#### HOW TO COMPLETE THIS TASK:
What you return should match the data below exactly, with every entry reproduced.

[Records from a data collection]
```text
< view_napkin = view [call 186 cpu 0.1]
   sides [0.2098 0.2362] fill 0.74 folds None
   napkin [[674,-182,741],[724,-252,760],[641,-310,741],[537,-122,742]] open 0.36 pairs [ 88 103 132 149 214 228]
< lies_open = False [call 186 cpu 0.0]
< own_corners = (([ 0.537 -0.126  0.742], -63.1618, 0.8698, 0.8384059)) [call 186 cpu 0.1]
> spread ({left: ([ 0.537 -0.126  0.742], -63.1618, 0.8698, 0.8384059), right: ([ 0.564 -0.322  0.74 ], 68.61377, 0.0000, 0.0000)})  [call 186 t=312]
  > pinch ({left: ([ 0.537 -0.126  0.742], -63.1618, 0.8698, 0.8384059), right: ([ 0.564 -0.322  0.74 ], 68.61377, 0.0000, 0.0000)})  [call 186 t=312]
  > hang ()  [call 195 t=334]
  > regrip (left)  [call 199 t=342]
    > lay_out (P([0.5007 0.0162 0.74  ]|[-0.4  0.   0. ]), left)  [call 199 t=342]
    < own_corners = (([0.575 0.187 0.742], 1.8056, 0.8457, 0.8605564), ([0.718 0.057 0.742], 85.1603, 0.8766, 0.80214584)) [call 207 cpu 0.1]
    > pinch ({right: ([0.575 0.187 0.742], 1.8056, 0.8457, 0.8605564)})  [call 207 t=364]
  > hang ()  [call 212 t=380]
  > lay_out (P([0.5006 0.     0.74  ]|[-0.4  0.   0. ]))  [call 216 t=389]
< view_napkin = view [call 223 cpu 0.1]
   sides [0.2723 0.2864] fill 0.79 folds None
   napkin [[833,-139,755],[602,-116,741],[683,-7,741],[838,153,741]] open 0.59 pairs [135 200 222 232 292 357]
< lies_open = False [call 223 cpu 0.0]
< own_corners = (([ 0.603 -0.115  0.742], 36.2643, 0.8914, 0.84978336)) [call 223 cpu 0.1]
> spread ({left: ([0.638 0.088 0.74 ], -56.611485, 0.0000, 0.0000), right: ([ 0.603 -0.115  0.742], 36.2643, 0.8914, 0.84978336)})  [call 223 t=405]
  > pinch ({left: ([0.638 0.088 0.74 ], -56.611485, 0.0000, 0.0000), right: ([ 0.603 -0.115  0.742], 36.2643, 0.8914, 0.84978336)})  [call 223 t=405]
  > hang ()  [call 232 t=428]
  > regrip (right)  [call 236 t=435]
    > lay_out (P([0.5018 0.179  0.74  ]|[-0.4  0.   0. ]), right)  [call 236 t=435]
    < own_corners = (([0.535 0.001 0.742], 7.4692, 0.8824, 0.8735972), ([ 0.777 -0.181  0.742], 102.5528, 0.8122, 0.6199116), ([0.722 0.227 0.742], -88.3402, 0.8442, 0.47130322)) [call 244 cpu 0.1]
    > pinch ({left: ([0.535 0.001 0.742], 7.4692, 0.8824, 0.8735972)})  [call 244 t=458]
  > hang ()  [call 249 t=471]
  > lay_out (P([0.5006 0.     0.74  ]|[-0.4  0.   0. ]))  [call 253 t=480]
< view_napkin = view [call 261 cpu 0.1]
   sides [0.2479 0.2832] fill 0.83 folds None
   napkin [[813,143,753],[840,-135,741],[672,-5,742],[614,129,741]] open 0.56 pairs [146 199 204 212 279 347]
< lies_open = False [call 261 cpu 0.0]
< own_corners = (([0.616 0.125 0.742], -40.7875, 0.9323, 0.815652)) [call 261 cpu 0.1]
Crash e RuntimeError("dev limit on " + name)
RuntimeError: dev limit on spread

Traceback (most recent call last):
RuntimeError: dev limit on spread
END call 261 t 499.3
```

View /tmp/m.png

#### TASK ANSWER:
```text
< view_napkin = view [call 186 cpu 0.1]
   sides [0.2098 0.2362] fill 0.74 folds None
   napkin [[674,-182,741],[724,-252,760],[641,-310,741],[537,-122,742]] open 0.36 pairs [ 88 103 132 149 214 228]
< lies_open = False [call 186 cpu 0.0]
< own_corners = (([ 0.537 -0.126  0.742], -63.1618, 0.8698, 0.8384059)) [call 186 cpu 0.1]
> spread ({left: ([ 0.537 -0.126  0.742], -63.1618, 0.8698, 0.8384059), right: ([ 0.564 -0.322  0.74 ], 68.61377, 0.0000, 0.0000)})  [call 186 t=312]
  > pinch ({left: ([ 0.537 -0.126  0.742], -63.1618, 0.8698, 0.8384059), right: ([ 0.564 -0.322  0.74 ], 68.61377, 0.0000, 0.0000)})  [call 186 t=312]
  > hang ()  [call 195 t=334]
  > regrip (left)  [call 199 t=342]
    > lay_out (P([0.5007 0.0162 0.74  ]|[-0.4  0.   0. ]), left)  [call 199 t=342]
    < own_corners = (([0.575 0.187 0.742], 1.8056, 0.8457, 0.8605564), ([0.718 0.057 0.742], 85.1603, 0.8766, 0.80214584)) [call 207 cpu 0.1]
    > pinch ({right: ([0.575 0.187 0.742], 1.8056, 0.8457, 0.8605564)})  [call 207 t=364]
  > hang ()  [call 212 t=380]
  > lay_out (P([0.5006 0.     0.74  ]|[-0.4  0.   0. ]))  [call 216 t=389]
< view_napkin = view [call 223 cpu 0.1]
   sides [0.2723 0.2864] fill 0.79 folds None
   napkin [[833,-139,755],[602,-116,741],[683,-7,741],[838,153,741]] open 0.59 pairs [135 200 222 232 292 357]
< lies_open = False [call 223 cpu 0.0]
< own_corners = (([ 0.603 -0.115  0.742], 36.2643, 0.8914, 0.84978336)) [call 223 cpu 0.1]
> spread ({left: ([0.638 0.088 0.74 ], -56.611485, 0.0000, 0.0000), right: ([ 0.603 -0.115  0.742], 36.2643, 0.8914, 0.84978336)})  [call 223 t=405]
  > pinch ({left: ([0.638 0.088 0.74 ], -56.611485, 0.0000, 0.0000), right: ([ 0.603 -0.115  0.742], 36.2643, 0.8914, 0.84978336)})  [call 223 t=405]
  > hang ()  [call 232 t=428]
  > regrip (right)  [call 236 t=435]
    > lay_out (P([0.5018 0.179  0.74  ]|[-0.4  0.   0. ]), right)  [call 236 t=435]
    < own_corners = (([0.535 0.001 0.742], 7.4692, 0.8824, 0.8735972), ([ 0.777 -0.181  0.742], 102.5528, 0.8122, 0.6199116), ([0.722 0.227 0.742], -88.3402, 0.8442, 0.47130322)) [call 244 cpu 0.1]
    > pinch ({left: ([0.535 0.001 0.742], 7.4692, 0.8824, 0.8735972)})  [call 244 t=458]
  > hang ()  [call 249 t=471]
  > lay_out (P([0.5006 0.     0.74  ]|[-0.4  0.   0. ]))  [call 253 t=480]
< view_napkin = view [call 261 cpu 0.1]
   sides [0.2479 0.2832] fill 0.83 folds None
   napkin [[813,143,753],[840,-135,741],[672,-5,742],[614,129,741]] open 0.56 pairs [146 199 204 212 279 347]
< lies_open = False [call 261 cpu 0.0]
< own_corners = (([0.616 0.125 0.742], -40.7875, 0.9323, 0.815652)) [call 261 cpu 0.1]
Crash e RuntimeError("dev limit on " + name)
RuntimeError: dev limit on spread

Traceback (most recent call last):
RuntimeError: dev limit on spread
END call 261 t 499.3
```

View /tmp/m.png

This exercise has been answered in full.